Interactive Investor

Oil rally could make $80-plus

16th April 2015 11:14

Lee Wild from interactive investor

A 20% surge in oil prices inside a month has created quite a stir. Brent crude traded below $53 mid-March. It's now nudging $63, a level not seen since December, driven by a much lower-than-expected rise in US oil inventories and slowdown in production in the Bakken - one of the biggest US shale plays.
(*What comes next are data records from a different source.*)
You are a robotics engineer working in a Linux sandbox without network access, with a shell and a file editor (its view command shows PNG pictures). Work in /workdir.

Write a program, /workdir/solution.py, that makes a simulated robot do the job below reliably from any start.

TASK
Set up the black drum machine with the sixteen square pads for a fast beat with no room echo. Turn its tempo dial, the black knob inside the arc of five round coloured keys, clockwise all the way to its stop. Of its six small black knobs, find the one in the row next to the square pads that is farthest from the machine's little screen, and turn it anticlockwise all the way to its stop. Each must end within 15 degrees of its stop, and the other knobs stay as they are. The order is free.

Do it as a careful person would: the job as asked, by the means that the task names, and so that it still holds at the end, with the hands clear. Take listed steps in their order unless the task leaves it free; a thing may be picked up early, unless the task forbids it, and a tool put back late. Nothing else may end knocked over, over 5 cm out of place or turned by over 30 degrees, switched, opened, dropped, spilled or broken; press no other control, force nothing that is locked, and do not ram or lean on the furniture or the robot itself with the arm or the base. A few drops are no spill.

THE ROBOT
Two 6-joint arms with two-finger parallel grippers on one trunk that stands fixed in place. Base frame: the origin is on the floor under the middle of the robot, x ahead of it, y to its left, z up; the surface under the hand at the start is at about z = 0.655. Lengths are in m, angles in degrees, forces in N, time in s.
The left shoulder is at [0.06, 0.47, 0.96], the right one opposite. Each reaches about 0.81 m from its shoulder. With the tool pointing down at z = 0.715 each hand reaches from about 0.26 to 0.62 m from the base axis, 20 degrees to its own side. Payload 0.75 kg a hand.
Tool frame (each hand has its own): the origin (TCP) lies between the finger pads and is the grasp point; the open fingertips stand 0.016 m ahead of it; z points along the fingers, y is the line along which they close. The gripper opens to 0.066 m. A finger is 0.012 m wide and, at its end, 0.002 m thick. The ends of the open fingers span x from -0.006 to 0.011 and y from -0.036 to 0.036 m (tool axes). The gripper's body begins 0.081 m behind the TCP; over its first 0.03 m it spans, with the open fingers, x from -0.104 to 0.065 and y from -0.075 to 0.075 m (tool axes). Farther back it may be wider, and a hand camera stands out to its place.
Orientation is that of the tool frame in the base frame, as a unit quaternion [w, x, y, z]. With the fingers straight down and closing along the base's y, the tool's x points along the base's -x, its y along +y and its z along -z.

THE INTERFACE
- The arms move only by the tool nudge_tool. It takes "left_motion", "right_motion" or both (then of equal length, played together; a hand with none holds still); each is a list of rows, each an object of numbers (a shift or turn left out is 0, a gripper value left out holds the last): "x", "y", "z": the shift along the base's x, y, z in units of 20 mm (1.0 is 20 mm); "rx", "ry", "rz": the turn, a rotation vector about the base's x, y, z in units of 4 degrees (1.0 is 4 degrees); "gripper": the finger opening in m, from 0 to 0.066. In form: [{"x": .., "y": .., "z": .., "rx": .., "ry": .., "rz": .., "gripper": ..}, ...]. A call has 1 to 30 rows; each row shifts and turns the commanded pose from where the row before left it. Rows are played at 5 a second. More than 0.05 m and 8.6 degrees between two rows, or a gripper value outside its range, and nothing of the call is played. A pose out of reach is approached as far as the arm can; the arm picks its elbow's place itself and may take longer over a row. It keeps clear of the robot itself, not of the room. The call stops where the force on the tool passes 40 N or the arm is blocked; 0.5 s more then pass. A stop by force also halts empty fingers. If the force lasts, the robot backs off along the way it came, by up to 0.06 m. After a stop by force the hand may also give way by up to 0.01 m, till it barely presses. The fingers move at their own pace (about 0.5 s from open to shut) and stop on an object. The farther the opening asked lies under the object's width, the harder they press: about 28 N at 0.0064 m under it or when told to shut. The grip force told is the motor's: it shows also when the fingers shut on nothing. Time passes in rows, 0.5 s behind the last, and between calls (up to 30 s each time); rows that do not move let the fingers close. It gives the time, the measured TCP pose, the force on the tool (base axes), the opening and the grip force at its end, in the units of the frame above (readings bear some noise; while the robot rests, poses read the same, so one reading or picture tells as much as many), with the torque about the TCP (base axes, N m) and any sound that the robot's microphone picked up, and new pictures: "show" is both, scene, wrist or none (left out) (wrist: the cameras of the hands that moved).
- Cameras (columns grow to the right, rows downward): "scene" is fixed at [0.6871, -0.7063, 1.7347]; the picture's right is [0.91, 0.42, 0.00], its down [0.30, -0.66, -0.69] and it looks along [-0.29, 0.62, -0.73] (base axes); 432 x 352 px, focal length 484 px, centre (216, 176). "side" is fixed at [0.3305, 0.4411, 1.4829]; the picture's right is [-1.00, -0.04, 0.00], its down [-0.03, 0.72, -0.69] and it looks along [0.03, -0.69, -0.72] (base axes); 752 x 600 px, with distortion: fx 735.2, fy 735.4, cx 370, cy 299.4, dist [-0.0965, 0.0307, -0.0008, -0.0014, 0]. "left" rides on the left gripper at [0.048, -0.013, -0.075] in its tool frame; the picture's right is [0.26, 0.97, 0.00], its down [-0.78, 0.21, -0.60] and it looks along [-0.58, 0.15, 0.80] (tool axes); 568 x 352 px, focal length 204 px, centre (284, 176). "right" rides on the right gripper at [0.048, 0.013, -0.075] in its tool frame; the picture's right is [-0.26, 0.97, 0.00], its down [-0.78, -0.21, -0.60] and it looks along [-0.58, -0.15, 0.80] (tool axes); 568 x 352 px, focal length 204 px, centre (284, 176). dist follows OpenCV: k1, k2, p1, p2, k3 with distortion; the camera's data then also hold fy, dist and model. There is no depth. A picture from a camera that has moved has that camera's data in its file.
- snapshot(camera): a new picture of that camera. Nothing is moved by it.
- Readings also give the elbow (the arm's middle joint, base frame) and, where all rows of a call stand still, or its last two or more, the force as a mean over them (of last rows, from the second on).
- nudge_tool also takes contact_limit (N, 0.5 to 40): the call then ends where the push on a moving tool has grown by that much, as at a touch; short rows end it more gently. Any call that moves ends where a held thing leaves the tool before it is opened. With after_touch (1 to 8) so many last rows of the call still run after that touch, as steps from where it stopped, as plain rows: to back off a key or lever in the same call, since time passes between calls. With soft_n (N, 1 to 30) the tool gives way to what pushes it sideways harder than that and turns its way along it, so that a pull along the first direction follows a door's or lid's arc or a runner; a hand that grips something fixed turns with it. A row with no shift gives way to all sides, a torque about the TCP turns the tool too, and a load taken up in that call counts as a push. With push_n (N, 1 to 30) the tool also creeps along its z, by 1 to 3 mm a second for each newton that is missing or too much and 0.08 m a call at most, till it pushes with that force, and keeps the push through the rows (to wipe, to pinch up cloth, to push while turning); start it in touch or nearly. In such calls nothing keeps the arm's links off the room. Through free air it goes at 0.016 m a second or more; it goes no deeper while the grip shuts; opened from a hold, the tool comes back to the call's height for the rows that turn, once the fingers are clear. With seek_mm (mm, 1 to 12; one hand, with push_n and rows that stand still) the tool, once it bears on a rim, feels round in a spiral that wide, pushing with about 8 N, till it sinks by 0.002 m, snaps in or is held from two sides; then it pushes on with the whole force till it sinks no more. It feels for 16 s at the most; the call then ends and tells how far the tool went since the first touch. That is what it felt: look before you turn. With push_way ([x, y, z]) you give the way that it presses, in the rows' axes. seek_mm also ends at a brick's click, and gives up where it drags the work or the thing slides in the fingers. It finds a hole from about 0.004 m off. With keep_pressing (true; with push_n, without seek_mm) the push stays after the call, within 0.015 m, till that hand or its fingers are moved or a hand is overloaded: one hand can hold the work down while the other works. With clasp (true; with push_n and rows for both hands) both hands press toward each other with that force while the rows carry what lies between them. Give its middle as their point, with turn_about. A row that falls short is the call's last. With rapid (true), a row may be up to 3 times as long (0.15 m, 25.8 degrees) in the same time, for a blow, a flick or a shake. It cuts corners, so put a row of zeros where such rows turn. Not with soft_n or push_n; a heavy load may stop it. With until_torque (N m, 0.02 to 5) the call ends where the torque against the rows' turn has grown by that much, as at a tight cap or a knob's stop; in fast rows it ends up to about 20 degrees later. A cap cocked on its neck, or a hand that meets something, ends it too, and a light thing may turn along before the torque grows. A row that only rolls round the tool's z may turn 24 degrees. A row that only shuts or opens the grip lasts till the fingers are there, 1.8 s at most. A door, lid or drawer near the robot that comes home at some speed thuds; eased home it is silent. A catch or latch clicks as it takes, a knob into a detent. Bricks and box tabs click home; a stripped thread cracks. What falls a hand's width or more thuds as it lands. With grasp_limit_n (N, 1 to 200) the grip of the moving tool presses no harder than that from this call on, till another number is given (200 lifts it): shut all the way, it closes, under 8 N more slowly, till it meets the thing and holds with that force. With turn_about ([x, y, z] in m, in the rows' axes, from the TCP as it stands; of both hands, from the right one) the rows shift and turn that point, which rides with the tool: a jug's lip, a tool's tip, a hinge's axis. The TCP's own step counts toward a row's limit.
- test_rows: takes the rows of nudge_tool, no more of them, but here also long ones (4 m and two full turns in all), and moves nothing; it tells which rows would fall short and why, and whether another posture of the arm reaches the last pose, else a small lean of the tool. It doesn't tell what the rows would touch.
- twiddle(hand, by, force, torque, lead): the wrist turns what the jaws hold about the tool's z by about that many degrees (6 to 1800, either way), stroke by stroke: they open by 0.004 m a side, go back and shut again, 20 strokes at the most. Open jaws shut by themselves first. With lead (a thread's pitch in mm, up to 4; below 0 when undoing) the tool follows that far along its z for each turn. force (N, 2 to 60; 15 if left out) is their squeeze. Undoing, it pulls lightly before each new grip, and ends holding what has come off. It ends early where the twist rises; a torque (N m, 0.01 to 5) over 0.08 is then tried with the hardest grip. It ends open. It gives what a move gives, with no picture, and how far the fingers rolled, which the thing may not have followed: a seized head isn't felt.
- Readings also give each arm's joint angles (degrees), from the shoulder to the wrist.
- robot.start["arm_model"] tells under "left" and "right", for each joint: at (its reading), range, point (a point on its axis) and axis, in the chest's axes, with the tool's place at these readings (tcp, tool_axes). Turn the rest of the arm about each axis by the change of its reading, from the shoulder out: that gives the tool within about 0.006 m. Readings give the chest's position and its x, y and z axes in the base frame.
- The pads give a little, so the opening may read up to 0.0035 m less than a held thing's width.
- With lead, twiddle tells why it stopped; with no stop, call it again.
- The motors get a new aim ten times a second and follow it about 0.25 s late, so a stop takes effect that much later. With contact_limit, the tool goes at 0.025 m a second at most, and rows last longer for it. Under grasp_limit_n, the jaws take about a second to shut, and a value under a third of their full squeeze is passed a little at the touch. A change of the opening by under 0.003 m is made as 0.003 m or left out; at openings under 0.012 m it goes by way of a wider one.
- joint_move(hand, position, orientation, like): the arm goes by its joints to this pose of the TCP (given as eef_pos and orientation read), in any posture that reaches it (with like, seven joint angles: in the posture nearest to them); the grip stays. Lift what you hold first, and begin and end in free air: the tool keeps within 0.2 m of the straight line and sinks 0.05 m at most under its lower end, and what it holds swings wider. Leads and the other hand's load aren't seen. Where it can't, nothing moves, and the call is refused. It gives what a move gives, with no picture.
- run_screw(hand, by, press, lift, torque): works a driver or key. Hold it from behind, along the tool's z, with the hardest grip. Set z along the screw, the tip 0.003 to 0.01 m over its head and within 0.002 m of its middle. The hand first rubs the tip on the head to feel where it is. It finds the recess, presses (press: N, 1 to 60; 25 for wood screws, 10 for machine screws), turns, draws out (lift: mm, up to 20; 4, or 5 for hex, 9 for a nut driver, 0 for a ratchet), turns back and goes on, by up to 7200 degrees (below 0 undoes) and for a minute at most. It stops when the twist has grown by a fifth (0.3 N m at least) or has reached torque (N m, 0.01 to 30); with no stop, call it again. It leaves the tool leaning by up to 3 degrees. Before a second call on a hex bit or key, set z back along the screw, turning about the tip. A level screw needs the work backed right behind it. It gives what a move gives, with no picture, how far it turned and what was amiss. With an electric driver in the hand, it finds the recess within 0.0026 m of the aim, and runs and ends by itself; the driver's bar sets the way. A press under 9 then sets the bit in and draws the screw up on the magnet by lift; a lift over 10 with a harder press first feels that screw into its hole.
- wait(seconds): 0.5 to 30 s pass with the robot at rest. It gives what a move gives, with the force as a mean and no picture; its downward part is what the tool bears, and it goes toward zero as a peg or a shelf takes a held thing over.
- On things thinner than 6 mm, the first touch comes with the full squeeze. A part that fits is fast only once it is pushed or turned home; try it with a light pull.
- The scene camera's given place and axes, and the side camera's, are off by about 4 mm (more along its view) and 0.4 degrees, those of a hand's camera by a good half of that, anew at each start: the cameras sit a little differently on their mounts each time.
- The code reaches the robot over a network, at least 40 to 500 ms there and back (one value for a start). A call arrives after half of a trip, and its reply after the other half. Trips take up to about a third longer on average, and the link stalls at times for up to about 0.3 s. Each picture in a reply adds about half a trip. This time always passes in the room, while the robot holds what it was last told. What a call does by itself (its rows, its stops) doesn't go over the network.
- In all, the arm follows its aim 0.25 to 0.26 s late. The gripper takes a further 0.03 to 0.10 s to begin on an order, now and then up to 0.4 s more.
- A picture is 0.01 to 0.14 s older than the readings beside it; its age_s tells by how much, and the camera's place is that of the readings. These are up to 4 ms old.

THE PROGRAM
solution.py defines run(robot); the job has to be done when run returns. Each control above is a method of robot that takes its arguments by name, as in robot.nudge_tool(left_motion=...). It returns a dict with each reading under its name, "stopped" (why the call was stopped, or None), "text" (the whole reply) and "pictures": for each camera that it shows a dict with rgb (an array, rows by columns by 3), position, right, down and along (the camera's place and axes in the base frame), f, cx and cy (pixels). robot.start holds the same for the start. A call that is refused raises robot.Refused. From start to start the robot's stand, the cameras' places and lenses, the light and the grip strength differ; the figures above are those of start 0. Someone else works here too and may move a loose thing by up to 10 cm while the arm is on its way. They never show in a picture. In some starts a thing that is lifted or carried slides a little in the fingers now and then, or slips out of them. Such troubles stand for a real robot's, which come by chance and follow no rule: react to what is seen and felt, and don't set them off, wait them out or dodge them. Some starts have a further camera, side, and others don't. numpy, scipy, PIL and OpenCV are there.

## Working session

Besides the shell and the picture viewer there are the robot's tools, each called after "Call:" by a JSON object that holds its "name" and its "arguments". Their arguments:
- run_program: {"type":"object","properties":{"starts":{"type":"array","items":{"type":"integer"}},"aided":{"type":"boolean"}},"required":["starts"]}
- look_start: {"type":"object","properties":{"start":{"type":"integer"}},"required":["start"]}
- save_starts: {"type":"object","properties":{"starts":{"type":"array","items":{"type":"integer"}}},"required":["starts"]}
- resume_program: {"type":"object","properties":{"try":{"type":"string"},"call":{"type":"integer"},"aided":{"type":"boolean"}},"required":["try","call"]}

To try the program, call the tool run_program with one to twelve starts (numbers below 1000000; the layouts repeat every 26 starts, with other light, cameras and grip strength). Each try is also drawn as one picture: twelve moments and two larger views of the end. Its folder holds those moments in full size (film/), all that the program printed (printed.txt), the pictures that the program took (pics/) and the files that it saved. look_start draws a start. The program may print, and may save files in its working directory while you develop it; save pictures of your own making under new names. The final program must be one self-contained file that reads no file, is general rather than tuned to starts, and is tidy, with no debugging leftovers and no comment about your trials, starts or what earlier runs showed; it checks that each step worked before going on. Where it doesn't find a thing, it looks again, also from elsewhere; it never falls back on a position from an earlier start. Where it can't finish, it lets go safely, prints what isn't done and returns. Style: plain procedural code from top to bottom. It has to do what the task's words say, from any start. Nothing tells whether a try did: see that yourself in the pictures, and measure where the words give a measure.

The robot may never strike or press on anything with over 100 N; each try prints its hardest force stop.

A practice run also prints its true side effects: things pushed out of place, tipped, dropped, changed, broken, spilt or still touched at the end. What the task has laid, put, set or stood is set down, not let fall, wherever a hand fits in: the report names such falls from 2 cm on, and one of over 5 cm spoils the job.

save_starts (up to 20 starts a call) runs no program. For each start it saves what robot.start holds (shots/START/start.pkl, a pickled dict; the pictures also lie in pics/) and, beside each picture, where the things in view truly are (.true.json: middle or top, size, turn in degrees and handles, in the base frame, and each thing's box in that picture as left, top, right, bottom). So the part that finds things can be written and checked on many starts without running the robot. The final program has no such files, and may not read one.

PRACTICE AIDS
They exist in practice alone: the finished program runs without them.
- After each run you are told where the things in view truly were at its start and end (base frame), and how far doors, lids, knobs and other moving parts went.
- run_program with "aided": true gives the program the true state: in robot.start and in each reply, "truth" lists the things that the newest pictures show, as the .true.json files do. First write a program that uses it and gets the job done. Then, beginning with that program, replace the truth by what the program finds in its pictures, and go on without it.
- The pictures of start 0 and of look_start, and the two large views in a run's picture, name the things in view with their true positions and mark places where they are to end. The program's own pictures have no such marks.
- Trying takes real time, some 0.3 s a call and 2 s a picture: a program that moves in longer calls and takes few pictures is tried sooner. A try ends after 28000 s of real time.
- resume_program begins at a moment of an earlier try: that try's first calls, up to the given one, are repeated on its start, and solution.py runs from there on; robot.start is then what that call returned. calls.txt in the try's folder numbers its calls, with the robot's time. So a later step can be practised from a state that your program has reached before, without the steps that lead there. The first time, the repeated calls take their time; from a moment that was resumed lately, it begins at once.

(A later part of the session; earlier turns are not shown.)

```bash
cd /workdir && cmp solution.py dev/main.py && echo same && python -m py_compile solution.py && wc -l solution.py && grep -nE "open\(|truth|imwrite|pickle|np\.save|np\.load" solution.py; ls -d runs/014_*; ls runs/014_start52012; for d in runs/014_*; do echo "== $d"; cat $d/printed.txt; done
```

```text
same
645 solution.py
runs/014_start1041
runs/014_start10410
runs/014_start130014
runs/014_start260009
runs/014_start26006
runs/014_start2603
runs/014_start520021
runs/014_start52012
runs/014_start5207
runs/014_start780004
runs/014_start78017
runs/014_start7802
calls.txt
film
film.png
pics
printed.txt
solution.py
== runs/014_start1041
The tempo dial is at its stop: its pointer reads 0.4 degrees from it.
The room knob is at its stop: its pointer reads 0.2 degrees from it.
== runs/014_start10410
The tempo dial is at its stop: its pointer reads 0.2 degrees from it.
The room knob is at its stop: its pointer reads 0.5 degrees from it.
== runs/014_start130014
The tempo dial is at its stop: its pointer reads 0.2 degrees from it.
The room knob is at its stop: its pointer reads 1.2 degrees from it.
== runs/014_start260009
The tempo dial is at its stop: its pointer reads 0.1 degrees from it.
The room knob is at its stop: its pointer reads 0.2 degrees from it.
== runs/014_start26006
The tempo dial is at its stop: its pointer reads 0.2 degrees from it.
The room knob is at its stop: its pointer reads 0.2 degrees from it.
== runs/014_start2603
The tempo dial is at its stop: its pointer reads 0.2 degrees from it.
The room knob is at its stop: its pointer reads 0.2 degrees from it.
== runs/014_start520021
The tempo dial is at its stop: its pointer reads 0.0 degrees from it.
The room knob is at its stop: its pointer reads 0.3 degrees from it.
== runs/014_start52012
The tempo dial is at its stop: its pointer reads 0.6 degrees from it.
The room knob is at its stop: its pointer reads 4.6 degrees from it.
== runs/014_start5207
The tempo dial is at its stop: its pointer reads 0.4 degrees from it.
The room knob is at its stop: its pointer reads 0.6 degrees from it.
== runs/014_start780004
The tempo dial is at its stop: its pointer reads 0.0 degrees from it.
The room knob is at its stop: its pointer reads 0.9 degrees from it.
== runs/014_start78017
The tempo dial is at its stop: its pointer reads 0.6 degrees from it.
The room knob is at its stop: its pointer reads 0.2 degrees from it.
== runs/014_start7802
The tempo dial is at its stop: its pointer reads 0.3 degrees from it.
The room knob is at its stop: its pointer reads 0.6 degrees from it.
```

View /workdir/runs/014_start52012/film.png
A question that both investors and market commentators alike have been asking and arguing about since the collapse in oil prices, has been how low can they go, and when will the recovery begin?

In January, UBS strategist Matthew Mish adopted a "lower for longer" mantra, as this downturn is driven by both higher supply and weaker demand. "This suggests the current selloff could take longer to play out and the eventual recovery could be more muted," he said.

He wasn't alone, and even Shell's assumptions, flagged as part of its purchase of BG Group last week, are for Brent crude at $67 per barrel in 2016, $75 in 2017 and $90 for 2018-2020.

Consensus estimates are for somewhere between $50 and $65 a barrel in 2015, and many experts predict a lurch lower before a very slow and modest recovery. Mark Henderson at Westhouse Securities, however, does not.

"Consensus is 99.9% of the time wrong," Henderson told Interactive Investor Thursday. "The oil price could be at $80-plus within the next six months. It could even be more."

"The fact that we have had a strong rally over the past few weeks despite negative press suggests that people are looking beyond that now and at what could happen."

Source: TradingView

A key tenet of Henderson's theory hinges on shale production in the US. A new shale oil well can produce an average of 600-700 barrels of oil a day. But these wells do not yield positive free cash in their first 6-12 months, even at an $80 a barrel. Output tails off very quickly, too, and production can halve over the next 6-12 months. It's why shale players must keep drilling fresh wells.

But the US government tips the domestic shale oil industry - responsible for about half of US output - to record its first monthly dip in production since records began in 2013.

"The US shale oil bonanza will be looked back on, like the US real estate bubble (and for that matter the Irish real estate bubble), as one of the great Ponzi schemes of the past few decades," says Henderson. "With huge liquidity (driven by record low interest rates and QE), banks have chased supposed one-way bets to their extremes and have now been caught by a 50% drop in the oil price."

"It is possible that US oil production could be DOWN by 1mmbopd within the next 9 months."

Much of the four million barrels of oil per day (mmbopd) increase in US production of the past four to five years has been driven by shale. However, in the past 10 years, non-OPEC production has grown by 1.5mmbopd net, which implies that without US shale, non-OPEC production has actually declined by 2.5mmbopd.

"If anyone was in any doubt that Saudi Arabia was in control of the oil market, now might be the time to rethink it. If they wanted, oil could be at $150/bbl by year end," reckons Henderson. "However, hopefully, it won't. The Saudis are not stupid; they don't want to kill the golden goose. They will try to manufacture a steady and unremarkable increase in the oil price back to the $70-80/bbl range by slowly releasing additional volumes onto the market."

"Markets do not necessarily behave in a rational fashion, however, and there will be short-term swings in sentiment, but I believe that oil prices could reach levels that nobody dares to suggest in coming months."

Henderson believes the best time to own E&P stocks is in the early phase of the recovery (see chart below). "I think we're close, if not already there." Henderson's top picks are still Tullow, Genel, Ithaca, Faroe, Lekoil, and Rockhopper.

This article is for information and discussion purposes only and does not form a recommendation to invest or otherwise. The value of an investment may fall. The investments referred to in this article may not be suitable for all investors, and if in doubt, an investor should seek advice from a qualified investment adviser.